Tout sur Tout

L’intimidation alimentaire est une agression

Quelques-uns unes d’entre vous m’ont confié par courriel qu’elles craignent l’intimidation alimentaire pour leur enfant. Nous pouvons réagir constructivement en utilisant la peur comme moteur pour apprivoiser ce phénomène. Même si fort heureusement nous ne serons pas tous et toutes confrontés à cette réalité, mieux vaut agir pour la prévenir et gagner la capacité d’y faire face. Acquérir du pouvoir sur une l’intimidation alimentaire est une excellente façon de combattre le sentiment d’impuissance et de peur qu’elle peut engendrer.

N’oublions pas que nonobstant l’allergies alimentaire, l’intimidation est une agression contre un individu. Elle est une violence physique et psychologique répétée contre une personne avec l’intention de faire du mal pour avoir le sentiment de contrôler les autres.

Ainsi donc, l’intimidation alimentaire est d’abord et avant tout une forme d’intimidation. Ce qui la rend unique c’est le moyen utilisé pour nuire. Les allergies alimentaires offrent aux agresseurs une vulnérabilité supplémentaire qu’ils peuvent exploiter. Il y a un piège à trop se concentrer sur les allergies et mettre de côté l’affirmation du pouvoir à travers l’agression. Faire l’hypothèse que l’agresseur a une mauvaise connaissance de l’allergie alimentaire ne doit en aucun temps servir à minimiser la situation et à freiner l’intervention visant à mettre fin à l’intimidation.

Dans le cas d’intimidation alimentaire, l’agression atteint un degré supérieur de dangerosité car elle est une menace réelle pour la vie. Ceci étant principalement attribuable au fait que les aliments auxquels l’enfant est allergique ont la capacité de se transformer en armes puissantes contre lui. Surtout que ces aliments sont facilement accessibles pour l’agresseur qui peut les utiliser sans crainte que la menace soit retournée contre lui. L’inégalité des forces dans l’utilisation des aliments comme arme peut être très attrayante pour celui ou celle qui cherche à prendre du pouvoir sur autrui.

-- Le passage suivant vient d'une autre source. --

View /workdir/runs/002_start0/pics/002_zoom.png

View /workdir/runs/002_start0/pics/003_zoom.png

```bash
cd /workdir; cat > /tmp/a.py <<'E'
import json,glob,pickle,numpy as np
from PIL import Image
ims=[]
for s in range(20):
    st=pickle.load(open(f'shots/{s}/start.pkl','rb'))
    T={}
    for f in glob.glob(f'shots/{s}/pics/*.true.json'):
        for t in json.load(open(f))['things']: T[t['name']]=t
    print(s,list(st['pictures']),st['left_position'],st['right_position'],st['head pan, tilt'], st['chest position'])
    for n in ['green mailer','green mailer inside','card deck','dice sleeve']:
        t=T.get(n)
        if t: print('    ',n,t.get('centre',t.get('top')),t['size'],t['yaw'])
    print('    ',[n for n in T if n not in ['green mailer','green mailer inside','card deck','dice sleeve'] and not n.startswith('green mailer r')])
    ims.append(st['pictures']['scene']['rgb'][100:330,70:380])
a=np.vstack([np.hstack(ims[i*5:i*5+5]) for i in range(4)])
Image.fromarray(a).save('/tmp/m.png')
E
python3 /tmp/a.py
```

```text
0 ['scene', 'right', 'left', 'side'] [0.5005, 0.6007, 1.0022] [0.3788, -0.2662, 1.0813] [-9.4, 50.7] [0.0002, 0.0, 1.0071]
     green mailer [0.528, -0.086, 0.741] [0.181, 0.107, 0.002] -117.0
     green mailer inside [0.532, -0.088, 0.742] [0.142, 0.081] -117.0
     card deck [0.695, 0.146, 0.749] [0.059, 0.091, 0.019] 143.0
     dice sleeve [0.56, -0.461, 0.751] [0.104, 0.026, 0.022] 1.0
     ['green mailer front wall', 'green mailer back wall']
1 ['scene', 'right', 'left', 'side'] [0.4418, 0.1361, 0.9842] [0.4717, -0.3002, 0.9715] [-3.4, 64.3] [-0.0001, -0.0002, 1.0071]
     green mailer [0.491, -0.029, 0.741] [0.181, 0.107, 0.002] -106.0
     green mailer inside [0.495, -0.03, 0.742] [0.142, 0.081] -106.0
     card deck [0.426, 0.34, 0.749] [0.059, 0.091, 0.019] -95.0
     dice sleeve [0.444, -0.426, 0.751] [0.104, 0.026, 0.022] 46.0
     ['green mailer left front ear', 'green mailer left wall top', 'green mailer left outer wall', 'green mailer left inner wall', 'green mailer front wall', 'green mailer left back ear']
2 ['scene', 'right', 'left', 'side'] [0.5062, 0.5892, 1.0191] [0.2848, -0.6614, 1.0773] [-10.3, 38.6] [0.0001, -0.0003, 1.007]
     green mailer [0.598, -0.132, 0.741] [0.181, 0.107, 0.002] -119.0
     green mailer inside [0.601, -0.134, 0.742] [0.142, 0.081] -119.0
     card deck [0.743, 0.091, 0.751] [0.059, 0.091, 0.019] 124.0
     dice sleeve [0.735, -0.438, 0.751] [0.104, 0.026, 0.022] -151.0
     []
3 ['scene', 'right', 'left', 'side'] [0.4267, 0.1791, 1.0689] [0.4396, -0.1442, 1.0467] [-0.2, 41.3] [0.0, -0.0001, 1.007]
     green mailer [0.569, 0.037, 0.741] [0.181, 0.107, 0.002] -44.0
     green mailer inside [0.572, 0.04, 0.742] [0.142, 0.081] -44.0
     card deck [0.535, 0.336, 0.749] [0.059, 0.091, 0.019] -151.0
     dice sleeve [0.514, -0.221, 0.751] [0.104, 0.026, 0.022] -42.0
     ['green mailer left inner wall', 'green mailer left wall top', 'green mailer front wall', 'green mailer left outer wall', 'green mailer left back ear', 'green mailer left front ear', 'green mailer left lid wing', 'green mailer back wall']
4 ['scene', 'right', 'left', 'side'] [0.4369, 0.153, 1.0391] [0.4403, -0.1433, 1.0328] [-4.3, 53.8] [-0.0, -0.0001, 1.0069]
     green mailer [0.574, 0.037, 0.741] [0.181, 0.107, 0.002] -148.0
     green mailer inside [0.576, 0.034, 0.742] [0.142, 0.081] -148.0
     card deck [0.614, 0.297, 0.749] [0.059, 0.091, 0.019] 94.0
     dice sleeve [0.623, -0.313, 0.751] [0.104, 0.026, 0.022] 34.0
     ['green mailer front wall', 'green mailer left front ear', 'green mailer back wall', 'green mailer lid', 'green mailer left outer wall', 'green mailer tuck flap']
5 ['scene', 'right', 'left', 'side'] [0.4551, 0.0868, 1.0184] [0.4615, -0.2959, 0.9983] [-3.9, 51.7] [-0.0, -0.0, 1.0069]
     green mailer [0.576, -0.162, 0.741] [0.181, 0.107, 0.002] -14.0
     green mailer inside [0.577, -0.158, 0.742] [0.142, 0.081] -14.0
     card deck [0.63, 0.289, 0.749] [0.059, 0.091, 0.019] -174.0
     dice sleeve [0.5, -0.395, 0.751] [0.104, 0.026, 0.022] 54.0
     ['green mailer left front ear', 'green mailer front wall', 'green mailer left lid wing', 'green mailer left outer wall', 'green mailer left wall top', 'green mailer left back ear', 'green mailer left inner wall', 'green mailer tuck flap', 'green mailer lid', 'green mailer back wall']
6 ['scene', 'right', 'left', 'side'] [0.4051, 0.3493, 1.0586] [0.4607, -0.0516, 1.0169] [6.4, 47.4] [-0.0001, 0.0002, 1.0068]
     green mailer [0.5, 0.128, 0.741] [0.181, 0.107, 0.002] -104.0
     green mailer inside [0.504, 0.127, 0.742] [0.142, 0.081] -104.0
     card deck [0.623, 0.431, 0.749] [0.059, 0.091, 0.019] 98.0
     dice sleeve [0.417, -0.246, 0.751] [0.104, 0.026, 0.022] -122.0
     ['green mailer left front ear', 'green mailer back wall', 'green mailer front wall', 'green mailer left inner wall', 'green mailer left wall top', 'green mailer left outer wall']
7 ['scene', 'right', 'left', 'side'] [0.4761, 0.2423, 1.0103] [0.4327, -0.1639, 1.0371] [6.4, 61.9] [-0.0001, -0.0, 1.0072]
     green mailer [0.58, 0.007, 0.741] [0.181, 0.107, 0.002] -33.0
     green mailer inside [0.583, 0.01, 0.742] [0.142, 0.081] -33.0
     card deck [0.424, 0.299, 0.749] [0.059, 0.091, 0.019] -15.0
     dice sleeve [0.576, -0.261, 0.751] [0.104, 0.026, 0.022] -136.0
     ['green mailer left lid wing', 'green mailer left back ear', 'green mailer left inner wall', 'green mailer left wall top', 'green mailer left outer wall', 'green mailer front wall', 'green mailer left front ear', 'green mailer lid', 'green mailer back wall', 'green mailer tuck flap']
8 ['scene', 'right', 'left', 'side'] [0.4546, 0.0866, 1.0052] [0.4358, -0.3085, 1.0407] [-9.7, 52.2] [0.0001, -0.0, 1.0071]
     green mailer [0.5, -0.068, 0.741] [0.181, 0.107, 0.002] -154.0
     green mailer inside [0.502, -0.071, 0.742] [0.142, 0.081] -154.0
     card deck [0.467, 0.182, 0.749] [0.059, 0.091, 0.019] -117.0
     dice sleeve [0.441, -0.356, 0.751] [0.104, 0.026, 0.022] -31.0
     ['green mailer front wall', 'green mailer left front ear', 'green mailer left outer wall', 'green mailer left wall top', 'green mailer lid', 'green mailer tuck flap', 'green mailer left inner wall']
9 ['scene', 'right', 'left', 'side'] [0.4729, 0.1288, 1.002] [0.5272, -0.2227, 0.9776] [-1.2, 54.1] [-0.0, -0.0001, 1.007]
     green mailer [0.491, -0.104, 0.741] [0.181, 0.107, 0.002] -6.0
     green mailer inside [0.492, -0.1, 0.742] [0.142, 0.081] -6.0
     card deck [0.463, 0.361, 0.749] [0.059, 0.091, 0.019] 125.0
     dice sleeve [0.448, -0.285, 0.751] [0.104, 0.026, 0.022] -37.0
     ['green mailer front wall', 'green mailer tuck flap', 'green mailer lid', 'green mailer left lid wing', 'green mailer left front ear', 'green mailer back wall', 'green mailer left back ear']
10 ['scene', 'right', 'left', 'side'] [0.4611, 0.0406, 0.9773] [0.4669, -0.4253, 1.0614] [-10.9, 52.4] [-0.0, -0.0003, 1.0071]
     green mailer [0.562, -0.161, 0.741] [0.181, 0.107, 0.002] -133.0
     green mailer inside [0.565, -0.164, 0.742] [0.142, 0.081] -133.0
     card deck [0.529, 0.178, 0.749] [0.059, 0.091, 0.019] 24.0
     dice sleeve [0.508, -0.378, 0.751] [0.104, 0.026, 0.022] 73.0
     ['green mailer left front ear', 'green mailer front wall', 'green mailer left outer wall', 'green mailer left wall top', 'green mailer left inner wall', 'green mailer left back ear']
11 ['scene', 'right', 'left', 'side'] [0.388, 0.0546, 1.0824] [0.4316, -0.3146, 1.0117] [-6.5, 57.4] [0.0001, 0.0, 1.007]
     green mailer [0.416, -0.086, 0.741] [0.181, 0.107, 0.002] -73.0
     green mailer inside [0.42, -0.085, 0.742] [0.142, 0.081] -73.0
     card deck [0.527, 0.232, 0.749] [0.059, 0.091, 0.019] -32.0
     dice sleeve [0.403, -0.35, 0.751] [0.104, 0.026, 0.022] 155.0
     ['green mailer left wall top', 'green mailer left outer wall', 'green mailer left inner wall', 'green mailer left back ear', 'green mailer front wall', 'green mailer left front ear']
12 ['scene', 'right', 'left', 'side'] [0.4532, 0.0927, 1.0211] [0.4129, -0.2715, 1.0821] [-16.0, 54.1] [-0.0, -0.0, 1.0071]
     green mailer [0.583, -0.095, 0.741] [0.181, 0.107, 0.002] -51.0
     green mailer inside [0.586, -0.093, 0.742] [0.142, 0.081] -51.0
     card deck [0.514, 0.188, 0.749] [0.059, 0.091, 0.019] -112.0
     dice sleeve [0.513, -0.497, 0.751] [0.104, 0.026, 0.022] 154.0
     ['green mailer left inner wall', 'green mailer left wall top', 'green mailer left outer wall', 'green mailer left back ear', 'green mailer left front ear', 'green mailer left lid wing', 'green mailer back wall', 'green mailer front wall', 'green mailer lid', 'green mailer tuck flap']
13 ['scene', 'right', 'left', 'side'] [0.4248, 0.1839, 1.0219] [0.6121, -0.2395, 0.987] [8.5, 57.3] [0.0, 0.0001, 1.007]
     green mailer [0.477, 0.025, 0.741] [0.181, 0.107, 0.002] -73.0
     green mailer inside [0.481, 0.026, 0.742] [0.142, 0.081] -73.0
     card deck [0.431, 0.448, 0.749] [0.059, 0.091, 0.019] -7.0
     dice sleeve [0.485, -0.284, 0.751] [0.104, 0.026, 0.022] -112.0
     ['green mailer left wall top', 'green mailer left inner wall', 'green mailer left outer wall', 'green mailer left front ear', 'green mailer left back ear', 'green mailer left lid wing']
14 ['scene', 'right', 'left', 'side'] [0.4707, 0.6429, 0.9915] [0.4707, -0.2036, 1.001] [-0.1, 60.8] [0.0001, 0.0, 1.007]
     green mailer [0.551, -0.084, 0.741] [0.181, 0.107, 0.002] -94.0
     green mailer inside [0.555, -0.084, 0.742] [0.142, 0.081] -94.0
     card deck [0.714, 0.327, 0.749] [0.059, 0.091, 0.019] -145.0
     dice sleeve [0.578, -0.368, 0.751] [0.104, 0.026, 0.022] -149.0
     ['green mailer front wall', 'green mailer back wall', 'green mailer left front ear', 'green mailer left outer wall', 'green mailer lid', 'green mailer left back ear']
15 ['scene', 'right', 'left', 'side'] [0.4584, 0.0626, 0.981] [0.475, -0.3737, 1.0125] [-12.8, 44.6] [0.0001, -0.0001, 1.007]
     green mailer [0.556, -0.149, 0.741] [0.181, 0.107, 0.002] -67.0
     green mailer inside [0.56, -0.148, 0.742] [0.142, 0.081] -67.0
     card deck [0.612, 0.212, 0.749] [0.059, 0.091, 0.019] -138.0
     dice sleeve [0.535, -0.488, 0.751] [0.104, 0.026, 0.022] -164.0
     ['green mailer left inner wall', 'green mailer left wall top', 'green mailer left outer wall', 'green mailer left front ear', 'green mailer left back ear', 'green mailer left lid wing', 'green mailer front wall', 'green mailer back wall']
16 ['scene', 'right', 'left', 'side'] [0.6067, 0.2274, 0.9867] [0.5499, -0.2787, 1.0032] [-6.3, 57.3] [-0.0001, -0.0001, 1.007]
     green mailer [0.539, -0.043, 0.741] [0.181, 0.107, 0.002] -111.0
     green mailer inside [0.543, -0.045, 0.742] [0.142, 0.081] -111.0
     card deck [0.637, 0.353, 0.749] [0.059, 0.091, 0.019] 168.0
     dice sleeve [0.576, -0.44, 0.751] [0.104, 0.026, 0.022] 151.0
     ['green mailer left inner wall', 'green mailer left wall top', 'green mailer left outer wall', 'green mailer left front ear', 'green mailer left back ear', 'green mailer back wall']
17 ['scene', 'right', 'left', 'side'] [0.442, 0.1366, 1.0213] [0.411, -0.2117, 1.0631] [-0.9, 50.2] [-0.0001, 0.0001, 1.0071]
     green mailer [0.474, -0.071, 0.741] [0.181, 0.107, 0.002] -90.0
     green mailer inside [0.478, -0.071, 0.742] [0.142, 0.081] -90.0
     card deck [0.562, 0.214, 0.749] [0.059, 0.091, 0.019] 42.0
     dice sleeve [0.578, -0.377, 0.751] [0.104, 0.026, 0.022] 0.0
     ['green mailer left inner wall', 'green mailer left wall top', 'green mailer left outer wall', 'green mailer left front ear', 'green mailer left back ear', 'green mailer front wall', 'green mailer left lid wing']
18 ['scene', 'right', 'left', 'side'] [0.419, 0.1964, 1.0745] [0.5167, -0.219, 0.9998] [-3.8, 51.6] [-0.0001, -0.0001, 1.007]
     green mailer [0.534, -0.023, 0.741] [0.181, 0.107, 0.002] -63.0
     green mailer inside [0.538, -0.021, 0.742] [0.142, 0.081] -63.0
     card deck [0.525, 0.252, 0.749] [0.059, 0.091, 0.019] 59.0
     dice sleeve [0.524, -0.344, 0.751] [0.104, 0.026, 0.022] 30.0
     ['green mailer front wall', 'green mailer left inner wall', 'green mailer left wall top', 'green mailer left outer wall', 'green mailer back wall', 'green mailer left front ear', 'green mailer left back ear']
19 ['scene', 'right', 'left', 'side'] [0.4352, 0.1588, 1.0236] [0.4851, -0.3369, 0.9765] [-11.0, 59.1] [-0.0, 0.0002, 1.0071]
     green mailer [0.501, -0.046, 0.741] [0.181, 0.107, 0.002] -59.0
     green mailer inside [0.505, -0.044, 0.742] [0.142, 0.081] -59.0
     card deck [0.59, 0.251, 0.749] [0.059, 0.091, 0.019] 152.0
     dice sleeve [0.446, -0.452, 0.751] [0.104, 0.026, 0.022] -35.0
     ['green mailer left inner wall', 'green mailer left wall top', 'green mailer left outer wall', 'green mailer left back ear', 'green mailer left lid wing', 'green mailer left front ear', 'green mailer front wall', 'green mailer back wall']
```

En tant qu’agression contre la personne, l’intimidation en général est condamnée par les lois actuelles. À ce propos, Maria Rincon-Robichaud affirme que « Quoiqu’on en arrive rarement à cette extrémité, il est tout de même important que les jeunes sachent que l’intimidation est un crime et qu’une personne âgée de 12 ans ou plus s’expose à une inculpation. ». D’autres recours pourraient être possibles dans le cas d’intimidation alimentaire puisque l’agression menace la vie de la personne allergique. Cela s’est produit dans l’état du Kentucky aux États-Unis où un enfant de 13 ans a été arrêté et accusé d’avoir délibérément mis quelqu’un en danger. CBS News rapporte ici qu’il aurait mis des miettes de biscuits aux arachides dans la boîte à lunch d’un autre élève. Fort heureusement, l’élève allergique n’aurait pas mangé les biscuits et n’a pas eu de réaction.

Le cadre légal québécois actuel est-il suffisant pour protéger nos enfants contre l’intimidation ? Ce n’est pas ce que croit l’Association québécoise des psychologues scolaires qui a recommandé lors de la Consultation Stratégie d’action jeunesse d’adopter une loi contre l’intimidation en milieu scolaire. Ils demandent de pousser plus loin la logique qui a conduit à la loi portant sur le harcèlement psychologique au travail et de statuer aussi sur l’intimidation entre enfants. Et pourquoi pas ?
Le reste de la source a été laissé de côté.